Like many programmers, I started out decades ago as a kid trying to learn how to make my own games. Of course, games make frequent use of random number generation. So I read about random number generation and I’ve seen this brought up so many times. “A pseudorandom algorithm isn’t good enough! It’s not true pure randomness! Even sampling the environment isn’t random enough unless you have full control over the environment, and if you do, then it’s not random enough!”

That’s ridiculous. Not just in games, but in most real-life scenarios.

Give one example of how anyone could exploit it, even if they had memorized the algorithm. Not likely. If you observe long enough to recognize a pattern, then get in line but keep moving around to a different spot in line as people are waved left or right, you’re going to look suspicious.

What would be much easier? Get someone on the inside who would simply overlook you and choose someone else if the arrow pointed the wrong way. Or just bring a gun or a bomb along… They never seem to find those when they’re tested.

The cryptographic purity of a random number generator is completely irrelevant in 99.999% of use-cases (other than cryptography). Anyone can come up with ways to cheat the system where the RNG doesn’t matter, but no one can come up with a way where it does matter.

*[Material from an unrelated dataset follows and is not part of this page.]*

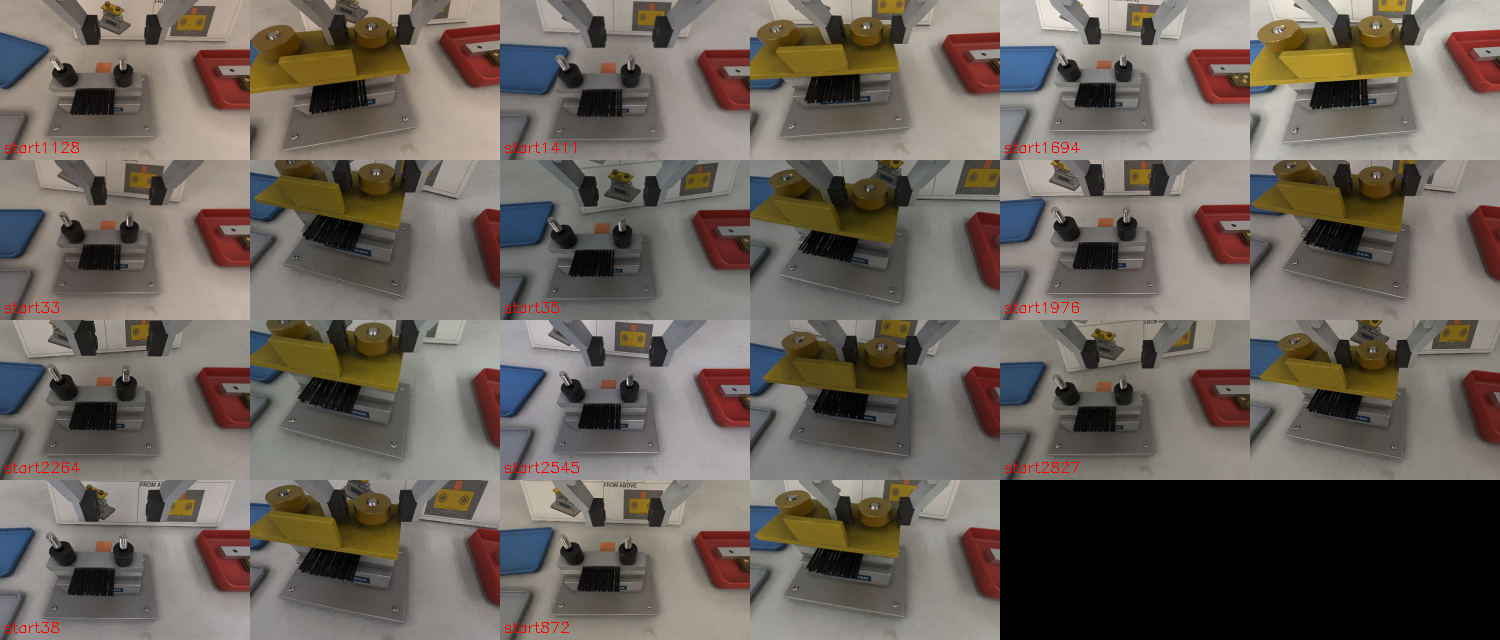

It’s not a problem because it’s entirely irrelevant. If you’re randomly sampling people, then even with a hypothetical super-perfect randomization, people will get sent the wrong way. The only question then is how many. But that’s irrelevant since it only takes one for your system to have failed, and basic math says that will happen either way. Add in human nature and human error, and it’ll happen regardless, so it doesn’t matter what algorithm you use for something like that.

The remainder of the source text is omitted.